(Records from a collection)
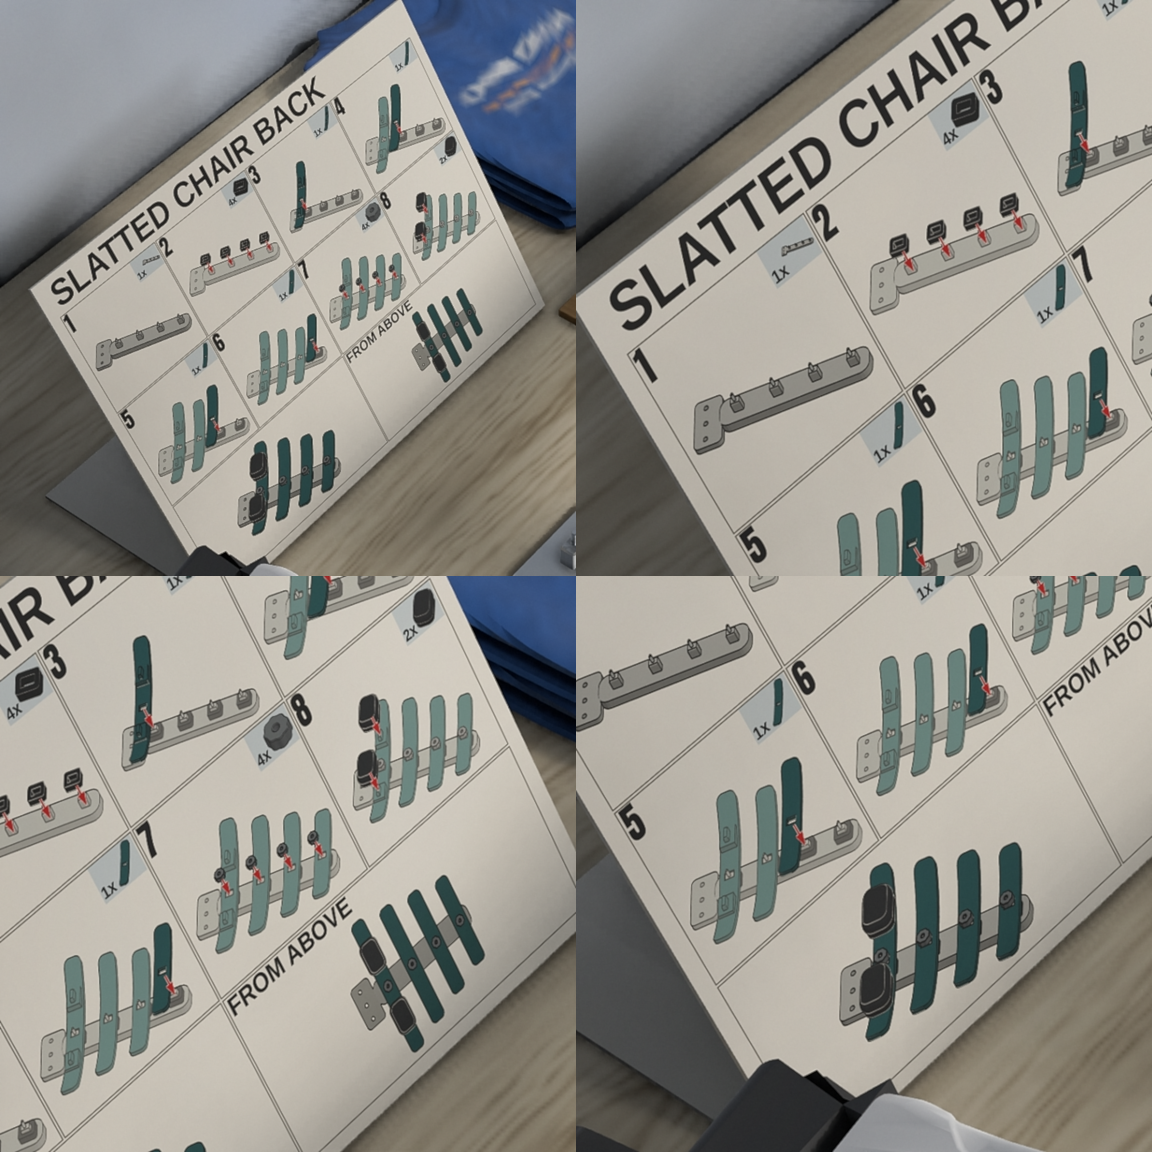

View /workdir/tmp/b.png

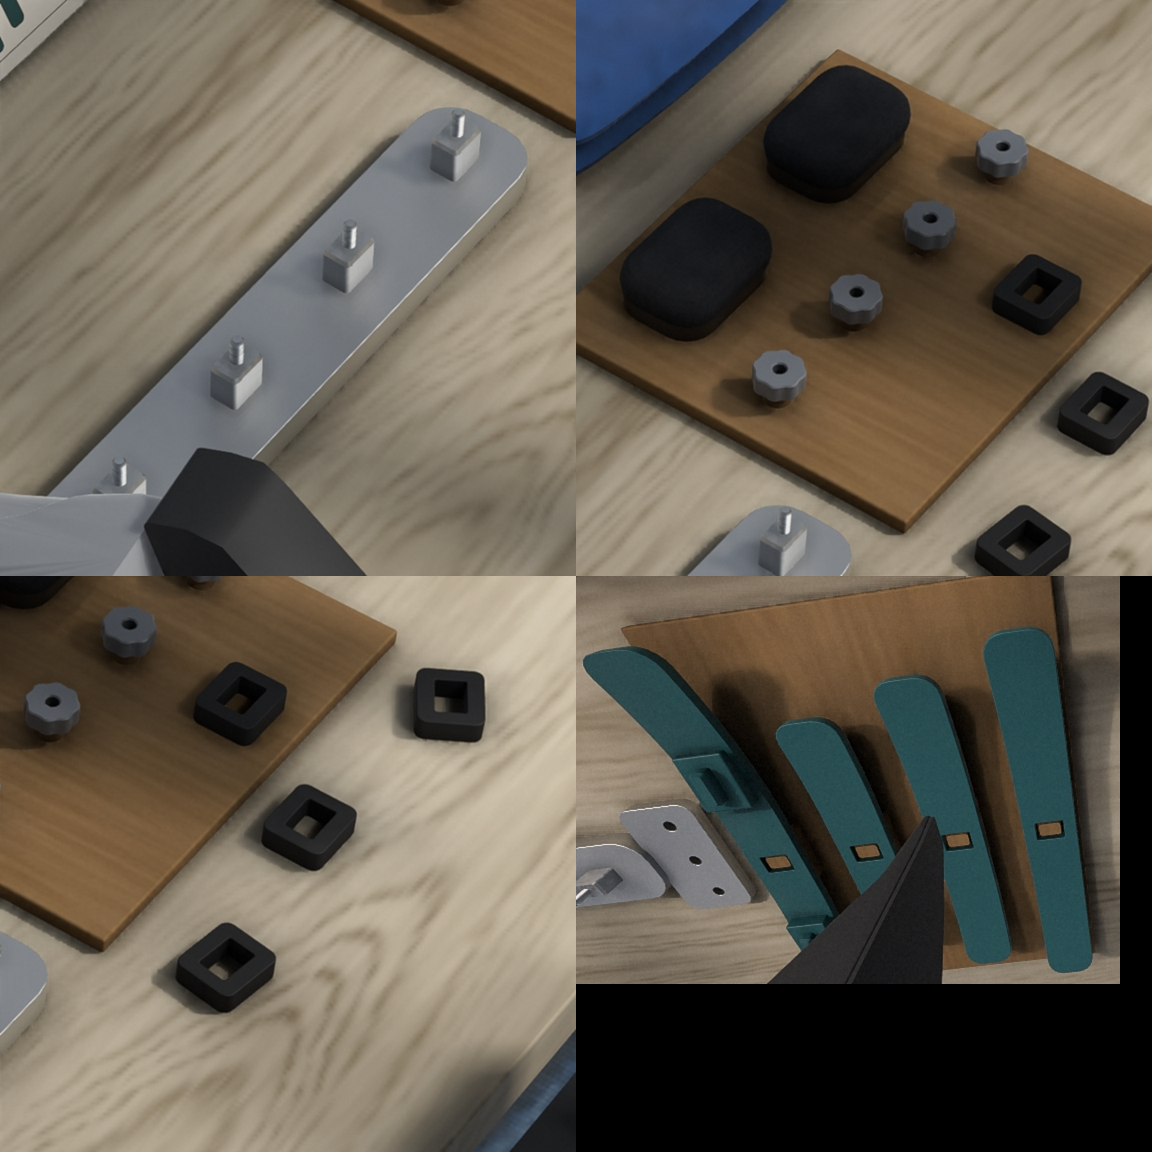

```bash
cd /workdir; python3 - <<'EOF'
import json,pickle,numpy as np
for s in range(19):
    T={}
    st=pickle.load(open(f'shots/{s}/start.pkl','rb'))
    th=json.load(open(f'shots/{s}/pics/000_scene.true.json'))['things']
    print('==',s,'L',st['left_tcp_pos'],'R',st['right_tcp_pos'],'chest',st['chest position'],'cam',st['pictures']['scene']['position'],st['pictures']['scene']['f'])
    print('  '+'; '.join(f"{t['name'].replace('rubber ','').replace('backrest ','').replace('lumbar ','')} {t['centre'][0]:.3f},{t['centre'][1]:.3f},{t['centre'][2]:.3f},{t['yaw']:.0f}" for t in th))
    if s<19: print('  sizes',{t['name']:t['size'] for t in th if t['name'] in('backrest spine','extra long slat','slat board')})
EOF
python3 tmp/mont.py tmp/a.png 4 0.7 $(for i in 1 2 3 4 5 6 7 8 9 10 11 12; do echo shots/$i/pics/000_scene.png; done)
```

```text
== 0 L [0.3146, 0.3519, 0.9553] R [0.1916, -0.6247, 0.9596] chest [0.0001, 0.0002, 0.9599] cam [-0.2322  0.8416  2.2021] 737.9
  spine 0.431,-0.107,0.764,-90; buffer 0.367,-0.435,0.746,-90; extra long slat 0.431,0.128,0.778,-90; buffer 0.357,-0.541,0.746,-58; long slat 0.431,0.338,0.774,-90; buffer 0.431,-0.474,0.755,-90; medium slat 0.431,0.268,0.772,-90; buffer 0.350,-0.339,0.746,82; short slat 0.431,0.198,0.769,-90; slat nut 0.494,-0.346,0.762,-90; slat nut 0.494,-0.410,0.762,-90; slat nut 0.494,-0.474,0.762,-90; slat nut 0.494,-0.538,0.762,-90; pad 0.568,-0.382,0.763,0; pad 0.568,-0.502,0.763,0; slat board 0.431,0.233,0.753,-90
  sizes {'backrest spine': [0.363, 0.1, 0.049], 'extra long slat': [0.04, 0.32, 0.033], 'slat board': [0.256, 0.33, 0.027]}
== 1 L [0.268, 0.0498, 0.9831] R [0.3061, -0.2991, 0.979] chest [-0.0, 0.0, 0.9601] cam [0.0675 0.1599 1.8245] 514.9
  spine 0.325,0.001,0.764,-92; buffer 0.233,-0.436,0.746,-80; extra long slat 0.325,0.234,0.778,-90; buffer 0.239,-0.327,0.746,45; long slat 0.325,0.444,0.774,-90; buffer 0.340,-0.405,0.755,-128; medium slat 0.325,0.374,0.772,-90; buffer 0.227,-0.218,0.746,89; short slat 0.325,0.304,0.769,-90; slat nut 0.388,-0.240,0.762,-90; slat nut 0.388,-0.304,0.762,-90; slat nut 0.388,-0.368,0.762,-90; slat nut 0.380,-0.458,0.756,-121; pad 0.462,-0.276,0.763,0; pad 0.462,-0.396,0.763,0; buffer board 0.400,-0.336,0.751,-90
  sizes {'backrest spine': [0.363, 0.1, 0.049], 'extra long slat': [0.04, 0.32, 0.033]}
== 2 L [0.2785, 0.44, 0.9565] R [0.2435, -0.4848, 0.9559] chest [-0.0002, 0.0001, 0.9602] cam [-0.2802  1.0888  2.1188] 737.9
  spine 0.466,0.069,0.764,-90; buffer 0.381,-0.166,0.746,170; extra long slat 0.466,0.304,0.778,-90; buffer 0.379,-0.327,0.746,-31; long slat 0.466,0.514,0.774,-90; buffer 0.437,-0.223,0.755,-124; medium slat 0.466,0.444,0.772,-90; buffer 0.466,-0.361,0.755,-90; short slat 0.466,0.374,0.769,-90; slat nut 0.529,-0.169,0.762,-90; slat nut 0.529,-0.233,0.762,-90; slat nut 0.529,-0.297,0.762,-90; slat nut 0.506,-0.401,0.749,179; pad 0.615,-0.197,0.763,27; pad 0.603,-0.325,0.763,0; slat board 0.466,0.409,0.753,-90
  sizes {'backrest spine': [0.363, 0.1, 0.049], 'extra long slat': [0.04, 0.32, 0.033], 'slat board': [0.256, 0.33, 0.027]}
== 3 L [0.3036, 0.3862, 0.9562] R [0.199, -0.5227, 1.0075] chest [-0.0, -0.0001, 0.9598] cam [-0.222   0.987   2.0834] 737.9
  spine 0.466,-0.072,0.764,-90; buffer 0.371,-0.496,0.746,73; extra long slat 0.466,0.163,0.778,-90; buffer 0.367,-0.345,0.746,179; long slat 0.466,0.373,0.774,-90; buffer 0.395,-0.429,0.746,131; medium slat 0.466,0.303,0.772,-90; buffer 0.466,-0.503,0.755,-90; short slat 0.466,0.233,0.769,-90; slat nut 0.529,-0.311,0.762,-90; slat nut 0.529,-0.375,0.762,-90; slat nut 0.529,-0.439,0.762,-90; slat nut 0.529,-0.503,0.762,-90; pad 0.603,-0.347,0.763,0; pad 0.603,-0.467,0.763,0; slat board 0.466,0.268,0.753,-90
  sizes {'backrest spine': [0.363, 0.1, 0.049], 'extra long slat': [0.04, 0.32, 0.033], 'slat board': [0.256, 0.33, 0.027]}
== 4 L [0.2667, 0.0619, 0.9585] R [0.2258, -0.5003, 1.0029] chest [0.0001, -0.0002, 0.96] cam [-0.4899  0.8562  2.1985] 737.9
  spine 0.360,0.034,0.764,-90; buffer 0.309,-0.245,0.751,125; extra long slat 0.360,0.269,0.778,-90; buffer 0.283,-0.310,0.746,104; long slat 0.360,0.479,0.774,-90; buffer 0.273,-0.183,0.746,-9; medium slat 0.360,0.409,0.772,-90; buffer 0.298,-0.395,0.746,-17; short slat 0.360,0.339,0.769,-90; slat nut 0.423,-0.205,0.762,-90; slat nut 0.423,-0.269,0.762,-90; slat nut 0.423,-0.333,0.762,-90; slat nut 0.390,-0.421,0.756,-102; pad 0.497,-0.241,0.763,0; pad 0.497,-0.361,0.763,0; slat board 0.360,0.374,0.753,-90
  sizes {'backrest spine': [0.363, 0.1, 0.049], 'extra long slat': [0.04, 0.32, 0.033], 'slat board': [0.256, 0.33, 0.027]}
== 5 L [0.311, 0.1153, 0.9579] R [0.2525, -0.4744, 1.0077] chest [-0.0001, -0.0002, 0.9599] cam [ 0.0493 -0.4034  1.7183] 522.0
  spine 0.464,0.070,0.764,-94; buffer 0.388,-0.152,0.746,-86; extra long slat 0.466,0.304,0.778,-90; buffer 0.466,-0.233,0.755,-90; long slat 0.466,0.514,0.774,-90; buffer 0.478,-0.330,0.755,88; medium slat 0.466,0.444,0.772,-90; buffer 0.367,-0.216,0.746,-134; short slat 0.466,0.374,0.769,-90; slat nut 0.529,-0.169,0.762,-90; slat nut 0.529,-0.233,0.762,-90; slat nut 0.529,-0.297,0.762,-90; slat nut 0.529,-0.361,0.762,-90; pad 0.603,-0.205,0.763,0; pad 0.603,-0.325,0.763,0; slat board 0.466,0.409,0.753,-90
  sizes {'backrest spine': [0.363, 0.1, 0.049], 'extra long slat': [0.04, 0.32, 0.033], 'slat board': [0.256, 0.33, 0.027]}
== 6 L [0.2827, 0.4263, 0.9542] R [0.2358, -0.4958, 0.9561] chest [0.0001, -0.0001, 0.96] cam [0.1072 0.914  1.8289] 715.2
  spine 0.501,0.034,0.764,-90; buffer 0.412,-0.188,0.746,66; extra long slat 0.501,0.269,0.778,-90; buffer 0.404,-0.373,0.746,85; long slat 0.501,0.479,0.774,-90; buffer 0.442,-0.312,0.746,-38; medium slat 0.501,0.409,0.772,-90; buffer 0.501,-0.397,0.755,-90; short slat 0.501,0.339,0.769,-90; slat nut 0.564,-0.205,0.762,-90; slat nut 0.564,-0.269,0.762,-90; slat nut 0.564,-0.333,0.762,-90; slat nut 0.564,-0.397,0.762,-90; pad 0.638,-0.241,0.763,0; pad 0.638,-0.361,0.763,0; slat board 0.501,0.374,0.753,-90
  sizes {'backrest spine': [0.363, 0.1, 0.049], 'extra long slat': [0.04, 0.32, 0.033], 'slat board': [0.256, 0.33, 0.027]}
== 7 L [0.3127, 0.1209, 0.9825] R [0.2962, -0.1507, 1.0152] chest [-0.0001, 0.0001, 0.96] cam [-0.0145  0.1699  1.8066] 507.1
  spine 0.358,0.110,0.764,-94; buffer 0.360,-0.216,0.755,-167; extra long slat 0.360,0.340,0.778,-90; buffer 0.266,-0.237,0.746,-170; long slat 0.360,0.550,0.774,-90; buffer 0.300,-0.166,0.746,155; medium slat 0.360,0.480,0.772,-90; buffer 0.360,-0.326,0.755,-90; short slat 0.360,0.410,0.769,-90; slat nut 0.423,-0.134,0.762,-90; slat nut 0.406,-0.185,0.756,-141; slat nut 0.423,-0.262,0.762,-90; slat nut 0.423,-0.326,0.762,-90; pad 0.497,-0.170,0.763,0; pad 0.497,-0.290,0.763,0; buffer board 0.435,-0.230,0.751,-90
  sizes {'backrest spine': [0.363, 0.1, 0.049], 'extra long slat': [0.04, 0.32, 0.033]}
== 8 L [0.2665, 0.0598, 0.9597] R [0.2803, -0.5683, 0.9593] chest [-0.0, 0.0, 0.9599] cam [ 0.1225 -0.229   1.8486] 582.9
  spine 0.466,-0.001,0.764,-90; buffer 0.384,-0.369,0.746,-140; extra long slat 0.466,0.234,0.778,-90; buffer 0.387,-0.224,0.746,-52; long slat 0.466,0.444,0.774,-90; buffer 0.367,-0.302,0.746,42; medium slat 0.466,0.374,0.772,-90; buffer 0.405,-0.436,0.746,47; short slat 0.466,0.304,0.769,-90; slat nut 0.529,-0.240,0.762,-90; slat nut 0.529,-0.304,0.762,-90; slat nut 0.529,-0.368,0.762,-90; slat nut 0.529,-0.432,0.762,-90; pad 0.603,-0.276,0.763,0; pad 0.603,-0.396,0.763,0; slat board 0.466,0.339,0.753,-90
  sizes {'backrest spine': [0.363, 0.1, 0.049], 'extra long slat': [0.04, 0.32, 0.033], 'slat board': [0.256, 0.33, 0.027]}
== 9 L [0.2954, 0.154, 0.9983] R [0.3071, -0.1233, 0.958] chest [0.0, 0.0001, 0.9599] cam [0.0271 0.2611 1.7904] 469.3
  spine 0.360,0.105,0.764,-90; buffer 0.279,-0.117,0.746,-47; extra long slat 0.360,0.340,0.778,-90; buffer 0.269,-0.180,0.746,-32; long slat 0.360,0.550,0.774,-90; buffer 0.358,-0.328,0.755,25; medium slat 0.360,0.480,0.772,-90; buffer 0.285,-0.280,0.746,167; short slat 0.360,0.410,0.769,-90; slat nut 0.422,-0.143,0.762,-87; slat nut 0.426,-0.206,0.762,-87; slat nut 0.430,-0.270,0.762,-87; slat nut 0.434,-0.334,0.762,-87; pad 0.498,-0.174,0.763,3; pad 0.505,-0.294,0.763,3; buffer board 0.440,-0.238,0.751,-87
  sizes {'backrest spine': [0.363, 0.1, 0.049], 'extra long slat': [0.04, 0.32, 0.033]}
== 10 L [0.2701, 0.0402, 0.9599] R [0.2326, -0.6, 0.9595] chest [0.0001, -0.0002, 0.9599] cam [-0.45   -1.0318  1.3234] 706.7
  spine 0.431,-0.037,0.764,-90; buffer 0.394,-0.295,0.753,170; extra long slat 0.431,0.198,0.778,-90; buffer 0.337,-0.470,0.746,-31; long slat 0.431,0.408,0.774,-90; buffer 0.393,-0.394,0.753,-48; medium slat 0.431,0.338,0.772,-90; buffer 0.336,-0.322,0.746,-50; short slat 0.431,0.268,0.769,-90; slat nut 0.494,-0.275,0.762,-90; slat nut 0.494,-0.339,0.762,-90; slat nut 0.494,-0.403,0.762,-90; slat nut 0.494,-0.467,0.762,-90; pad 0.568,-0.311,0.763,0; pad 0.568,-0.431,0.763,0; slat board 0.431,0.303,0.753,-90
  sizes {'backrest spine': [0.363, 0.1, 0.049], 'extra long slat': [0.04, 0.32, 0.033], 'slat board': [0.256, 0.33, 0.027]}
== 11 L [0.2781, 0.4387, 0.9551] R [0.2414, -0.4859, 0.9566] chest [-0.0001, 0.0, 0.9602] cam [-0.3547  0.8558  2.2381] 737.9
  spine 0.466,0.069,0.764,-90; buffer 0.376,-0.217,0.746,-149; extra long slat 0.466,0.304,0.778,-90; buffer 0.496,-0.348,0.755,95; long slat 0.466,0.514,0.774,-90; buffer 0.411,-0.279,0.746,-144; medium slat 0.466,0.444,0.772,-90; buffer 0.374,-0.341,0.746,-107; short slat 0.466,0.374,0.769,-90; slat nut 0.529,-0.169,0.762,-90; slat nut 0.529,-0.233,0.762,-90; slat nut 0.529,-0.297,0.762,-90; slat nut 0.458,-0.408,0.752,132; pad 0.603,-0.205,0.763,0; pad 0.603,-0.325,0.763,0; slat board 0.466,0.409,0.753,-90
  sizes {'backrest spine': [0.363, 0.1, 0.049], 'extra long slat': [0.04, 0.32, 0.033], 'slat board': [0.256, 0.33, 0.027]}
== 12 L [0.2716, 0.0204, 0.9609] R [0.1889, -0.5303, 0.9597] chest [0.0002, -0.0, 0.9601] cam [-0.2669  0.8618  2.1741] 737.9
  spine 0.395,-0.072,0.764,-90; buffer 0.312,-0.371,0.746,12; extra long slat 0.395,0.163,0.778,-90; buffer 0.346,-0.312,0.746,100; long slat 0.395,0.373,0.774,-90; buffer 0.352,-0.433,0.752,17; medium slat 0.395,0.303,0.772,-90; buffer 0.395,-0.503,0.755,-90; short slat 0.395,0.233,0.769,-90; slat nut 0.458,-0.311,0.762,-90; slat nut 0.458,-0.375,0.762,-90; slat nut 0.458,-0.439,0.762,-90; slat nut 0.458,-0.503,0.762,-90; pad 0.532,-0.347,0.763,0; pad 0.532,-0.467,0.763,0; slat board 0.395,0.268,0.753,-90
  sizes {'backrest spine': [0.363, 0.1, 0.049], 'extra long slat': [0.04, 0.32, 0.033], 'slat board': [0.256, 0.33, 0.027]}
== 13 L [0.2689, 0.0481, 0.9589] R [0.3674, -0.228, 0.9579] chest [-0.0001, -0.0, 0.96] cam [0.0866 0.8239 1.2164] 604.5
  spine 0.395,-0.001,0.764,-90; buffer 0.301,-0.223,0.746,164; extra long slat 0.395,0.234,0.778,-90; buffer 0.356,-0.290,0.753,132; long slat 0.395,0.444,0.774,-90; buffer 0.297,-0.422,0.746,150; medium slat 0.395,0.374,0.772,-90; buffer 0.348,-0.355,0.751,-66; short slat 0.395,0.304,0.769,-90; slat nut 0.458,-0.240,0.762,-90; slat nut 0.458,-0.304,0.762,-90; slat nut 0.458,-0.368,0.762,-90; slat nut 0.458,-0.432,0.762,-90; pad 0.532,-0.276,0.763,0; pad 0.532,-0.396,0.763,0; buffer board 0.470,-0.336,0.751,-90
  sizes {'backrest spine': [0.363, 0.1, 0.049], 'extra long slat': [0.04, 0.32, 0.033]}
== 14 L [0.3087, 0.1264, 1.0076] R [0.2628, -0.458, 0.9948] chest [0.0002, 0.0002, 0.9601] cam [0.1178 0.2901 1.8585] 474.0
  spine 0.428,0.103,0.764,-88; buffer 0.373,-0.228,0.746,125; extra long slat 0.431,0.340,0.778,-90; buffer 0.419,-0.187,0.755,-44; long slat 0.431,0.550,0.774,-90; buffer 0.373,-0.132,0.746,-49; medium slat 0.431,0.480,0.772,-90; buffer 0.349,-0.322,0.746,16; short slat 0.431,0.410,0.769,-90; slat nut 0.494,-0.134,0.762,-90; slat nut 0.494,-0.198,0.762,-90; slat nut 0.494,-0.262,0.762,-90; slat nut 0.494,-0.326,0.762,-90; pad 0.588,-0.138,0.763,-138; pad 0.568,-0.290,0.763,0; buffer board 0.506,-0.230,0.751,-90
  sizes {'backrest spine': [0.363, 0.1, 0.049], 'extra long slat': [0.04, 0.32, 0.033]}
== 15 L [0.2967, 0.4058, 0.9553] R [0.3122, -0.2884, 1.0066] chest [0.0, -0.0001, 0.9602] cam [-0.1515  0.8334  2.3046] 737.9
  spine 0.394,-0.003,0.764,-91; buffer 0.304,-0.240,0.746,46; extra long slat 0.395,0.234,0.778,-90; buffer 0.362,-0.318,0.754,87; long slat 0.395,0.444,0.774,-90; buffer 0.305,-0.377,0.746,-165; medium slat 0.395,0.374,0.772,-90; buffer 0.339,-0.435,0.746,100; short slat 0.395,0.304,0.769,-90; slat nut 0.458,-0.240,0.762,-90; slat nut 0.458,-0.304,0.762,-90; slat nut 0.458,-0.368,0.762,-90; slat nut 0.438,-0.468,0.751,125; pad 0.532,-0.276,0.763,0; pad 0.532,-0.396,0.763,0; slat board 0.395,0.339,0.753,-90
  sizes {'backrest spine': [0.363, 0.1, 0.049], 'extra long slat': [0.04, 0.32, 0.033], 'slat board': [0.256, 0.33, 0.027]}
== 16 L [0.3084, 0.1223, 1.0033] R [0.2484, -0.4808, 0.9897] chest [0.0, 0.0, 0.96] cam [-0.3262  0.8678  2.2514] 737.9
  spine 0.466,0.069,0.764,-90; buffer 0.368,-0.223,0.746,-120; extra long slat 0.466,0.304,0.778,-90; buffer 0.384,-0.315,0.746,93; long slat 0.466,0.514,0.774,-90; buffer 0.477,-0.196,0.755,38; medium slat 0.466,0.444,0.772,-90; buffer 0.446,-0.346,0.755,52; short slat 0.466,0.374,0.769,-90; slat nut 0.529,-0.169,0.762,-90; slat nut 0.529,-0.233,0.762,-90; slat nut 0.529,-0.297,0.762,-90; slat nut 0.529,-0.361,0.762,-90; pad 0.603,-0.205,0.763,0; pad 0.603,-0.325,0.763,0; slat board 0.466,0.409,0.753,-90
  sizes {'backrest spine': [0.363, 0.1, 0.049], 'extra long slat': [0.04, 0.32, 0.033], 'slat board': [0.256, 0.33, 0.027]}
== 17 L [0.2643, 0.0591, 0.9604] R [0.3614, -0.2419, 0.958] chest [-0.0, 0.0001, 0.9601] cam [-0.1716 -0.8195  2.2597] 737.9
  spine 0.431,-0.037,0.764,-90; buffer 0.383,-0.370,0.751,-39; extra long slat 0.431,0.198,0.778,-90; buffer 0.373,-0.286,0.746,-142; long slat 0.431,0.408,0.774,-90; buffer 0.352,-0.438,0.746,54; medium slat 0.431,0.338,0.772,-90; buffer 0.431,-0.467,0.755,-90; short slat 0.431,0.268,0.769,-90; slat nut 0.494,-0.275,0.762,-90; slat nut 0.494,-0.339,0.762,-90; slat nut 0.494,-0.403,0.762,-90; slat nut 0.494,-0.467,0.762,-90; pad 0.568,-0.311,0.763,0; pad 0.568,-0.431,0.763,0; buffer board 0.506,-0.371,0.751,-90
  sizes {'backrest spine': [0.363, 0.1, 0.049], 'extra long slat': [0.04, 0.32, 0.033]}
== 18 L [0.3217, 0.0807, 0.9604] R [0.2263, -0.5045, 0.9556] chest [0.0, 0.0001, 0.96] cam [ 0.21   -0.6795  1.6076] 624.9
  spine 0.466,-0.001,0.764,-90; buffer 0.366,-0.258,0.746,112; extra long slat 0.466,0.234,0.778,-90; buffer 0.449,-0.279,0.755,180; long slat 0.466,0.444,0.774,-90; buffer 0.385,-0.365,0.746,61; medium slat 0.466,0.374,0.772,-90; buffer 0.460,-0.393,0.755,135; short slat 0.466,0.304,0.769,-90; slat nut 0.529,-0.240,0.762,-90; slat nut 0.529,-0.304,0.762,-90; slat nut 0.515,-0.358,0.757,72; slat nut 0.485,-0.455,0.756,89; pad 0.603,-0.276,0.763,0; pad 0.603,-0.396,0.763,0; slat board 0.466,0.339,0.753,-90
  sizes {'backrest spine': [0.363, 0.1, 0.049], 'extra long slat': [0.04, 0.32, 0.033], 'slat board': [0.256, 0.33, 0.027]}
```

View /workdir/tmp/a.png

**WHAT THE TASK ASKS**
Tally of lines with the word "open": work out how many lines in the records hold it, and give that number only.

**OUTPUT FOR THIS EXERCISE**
2